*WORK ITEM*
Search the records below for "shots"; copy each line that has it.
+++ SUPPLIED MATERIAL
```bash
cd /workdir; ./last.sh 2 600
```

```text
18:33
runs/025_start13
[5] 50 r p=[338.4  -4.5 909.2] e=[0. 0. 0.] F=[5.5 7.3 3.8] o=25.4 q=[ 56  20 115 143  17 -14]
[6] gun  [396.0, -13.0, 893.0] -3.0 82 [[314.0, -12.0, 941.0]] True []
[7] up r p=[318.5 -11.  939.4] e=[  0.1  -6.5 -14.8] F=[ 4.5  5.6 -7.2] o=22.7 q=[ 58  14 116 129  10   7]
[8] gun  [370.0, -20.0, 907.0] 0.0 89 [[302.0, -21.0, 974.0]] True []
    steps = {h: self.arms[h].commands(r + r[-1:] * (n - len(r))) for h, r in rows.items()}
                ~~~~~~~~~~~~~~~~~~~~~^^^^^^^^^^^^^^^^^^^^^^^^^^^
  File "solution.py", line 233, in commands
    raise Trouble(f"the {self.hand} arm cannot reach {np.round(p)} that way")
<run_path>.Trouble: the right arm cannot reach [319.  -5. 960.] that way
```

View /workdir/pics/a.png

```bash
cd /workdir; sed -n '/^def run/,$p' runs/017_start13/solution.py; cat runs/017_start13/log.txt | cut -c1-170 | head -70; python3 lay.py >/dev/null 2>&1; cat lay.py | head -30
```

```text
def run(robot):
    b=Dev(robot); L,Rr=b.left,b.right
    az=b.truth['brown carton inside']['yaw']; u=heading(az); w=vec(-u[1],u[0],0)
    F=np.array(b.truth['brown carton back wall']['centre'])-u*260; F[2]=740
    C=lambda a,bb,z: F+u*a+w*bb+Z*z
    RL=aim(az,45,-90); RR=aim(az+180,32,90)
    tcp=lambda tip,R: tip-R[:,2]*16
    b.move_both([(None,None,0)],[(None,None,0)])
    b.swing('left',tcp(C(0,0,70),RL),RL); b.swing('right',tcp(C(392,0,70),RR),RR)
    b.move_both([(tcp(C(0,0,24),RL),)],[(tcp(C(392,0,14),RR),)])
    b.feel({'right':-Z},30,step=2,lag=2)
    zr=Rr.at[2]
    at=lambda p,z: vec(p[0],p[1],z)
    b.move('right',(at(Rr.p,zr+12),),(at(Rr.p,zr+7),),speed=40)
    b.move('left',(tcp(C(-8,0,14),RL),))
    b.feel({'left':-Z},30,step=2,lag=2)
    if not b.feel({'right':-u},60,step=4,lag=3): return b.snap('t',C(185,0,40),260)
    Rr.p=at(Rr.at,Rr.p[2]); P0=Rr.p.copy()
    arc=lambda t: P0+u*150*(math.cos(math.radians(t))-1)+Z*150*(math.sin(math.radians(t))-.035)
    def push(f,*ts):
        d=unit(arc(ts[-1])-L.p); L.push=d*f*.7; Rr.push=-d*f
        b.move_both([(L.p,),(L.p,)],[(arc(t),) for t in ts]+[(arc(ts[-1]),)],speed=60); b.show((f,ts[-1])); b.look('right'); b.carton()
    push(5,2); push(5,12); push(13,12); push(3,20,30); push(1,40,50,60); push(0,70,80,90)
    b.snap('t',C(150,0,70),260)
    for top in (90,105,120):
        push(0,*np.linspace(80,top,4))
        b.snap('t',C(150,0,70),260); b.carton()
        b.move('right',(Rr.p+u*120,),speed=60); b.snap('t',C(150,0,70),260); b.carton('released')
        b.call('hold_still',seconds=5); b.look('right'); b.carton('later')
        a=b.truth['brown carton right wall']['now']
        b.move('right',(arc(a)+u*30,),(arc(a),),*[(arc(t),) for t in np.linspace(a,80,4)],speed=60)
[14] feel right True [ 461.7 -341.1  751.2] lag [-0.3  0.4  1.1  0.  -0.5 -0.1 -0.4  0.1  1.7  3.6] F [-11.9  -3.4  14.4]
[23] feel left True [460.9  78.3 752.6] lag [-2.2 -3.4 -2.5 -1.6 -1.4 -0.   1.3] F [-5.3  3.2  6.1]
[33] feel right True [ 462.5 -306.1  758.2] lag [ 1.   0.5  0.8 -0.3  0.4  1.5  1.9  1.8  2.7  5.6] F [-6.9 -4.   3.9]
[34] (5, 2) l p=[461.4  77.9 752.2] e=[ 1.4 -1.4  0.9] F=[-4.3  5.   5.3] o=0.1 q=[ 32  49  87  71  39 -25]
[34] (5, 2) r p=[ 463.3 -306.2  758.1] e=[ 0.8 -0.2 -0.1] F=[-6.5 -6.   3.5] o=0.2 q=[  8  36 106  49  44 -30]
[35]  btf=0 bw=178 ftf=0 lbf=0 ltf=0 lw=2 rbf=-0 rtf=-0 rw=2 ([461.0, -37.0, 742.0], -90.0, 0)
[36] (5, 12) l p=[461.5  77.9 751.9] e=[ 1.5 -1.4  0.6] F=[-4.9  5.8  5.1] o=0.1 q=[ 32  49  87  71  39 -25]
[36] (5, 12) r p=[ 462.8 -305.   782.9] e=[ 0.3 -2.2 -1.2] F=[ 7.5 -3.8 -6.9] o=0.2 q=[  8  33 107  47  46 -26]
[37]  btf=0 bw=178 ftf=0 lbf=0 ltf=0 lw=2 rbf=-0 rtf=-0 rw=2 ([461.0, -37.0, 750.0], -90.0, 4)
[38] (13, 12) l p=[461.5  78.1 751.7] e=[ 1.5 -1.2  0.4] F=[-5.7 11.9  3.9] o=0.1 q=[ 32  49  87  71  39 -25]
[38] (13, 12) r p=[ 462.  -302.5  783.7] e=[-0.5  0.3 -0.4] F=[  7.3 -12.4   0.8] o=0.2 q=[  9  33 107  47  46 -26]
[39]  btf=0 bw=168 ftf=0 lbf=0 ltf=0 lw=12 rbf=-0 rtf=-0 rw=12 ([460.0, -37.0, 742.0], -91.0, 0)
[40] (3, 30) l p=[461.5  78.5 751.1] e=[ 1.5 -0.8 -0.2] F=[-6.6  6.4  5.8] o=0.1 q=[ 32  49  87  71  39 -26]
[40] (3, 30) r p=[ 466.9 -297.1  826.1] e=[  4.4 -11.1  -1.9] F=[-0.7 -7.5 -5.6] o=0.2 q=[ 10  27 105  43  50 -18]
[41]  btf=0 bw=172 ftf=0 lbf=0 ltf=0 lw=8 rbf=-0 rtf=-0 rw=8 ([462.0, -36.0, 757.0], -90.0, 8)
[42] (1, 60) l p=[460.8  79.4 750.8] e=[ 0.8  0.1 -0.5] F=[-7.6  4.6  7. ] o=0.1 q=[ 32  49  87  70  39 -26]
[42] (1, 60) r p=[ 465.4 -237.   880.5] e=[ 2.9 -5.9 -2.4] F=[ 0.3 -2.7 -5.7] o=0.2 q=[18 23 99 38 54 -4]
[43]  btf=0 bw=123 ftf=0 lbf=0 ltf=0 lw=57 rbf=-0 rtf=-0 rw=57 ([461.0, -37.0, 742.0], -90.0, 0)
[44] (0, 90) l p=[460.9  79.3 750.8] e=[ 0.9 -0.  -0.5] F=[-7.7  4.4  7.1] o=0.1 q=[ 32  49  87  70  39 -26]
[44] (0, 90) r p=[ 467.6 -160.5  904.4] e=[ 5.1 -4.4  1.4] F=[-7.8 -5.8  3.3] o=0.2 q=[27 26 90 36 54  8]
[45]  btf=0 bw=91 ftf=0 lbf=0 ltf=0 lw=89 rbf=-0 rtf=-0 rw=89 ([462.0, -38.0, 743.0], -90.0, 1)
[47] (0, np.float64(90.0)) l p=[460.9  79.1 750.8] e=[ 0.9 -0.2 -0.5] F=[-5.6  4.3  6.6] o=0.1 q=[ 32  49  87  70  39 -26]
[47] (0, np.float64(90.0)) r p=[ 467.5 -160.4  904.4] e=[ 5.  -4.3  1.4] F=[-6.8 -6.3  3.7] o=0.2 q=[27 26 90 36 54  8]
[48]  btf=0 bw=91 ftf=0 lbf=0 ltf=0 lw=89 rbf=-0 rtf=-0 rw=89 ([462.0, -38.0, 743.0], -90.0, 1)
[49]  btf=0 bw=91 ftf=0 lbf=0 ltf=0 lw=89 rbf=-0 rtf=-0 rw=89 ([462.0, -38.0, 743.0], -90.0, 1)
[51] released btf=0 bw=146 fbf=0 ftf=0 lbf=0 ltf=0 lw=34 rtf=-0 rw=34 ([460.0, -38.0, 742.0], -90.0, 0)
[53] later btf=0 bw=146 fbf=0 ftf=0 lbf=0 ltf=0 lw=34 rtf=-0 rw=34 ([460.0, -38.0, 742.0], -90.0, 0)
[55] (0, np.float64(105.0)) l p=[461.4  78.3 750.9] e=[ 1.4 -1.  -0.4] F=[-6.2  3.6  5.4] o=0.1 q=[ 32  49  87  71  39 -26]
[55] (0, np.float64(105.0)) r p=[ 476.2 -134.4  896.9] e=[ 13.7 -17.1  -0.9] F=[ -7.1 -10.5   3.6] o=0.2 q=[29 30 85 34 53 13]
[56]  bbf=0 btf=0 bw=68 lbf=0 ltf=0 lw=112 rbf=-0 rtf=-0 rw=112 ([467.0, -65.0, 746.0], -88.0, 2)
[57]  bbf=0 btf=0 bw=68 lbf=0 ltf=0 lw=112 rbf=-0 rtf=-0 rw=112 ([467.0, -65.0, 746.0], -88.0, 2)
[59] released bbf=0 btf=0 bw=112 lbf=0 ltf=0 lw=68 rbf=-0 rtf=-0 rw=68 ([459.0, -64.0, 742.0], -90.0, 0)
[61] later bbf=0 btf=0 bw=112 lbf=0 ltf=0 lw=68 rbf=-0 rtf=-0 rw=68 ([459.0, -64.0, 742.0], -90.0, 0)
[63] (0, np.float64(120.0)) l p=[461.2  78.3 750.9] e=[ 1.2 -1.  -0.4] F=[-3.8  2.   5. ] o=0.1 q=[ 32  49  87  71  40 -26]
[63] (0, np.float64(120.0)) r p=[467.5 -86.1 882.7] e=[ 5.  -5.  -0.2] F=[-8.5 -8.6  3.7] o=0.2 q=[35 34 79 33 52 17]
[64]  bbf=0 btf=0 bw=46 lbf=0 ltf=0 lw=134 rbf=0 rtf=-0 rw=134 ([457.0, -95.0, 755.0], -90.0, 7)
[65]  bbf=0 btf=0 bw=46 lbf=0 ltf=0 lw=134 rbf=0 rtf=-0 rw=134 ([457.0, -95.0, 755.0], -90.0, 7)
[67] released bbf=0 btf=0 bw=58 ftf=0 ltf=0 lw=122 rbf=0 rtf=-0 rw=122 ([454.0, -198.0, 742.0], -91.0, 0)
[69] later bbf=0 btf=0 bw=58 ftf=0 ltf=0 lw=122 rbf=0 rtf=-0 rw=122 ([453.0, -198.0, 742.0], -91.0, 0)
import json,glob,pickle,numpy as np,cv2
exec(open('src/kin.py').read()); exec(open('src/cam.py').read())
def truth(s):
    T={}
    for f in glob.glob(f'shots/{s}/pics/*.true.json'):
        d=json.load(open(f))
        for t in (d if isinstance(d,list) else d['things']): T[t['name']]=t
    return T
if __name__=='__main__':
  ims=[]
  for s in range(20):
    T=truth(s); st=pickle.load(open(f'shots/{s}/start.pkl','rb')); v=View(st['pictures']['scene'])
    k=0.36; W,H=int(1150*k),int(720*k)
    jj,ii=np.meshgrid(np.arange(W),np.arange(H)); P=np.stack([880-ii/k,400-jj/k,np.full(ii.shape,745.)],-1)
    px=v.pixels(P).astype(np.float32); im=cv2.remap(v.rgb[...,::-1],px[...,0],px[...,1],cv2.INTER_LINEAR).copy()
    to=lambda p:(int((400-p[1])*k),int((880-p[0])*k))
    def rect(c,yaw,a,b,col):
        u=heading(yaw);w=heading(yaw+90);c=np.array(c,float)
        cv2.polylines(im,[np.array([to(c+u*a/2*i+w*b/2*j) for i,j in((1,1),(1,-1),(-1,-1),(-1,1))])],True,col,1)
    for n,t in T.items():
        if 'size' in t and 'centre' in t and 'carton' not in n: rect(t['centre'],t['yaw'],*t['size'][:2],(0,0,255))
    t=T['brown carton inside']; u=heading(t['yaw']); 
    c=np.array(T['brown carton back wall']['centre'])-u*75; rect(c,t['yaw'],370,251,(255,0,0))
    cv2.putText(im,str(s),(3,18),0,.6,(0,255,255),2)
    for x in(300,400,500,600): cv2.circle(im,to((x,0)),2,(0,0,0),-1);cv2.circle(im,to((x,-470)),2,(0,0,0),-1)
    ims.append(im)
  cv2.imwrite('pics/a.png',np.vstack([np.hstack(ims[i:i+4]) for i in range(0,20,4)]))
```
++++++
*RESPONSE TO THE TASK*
    for f in glob.glob(f'shots/{s}/pics/*.true.json'):
    T=truth(s); st=pickle.load(open(f'shots/{s}/start.pkl','rb')); v=View(st['pictures']['scene'])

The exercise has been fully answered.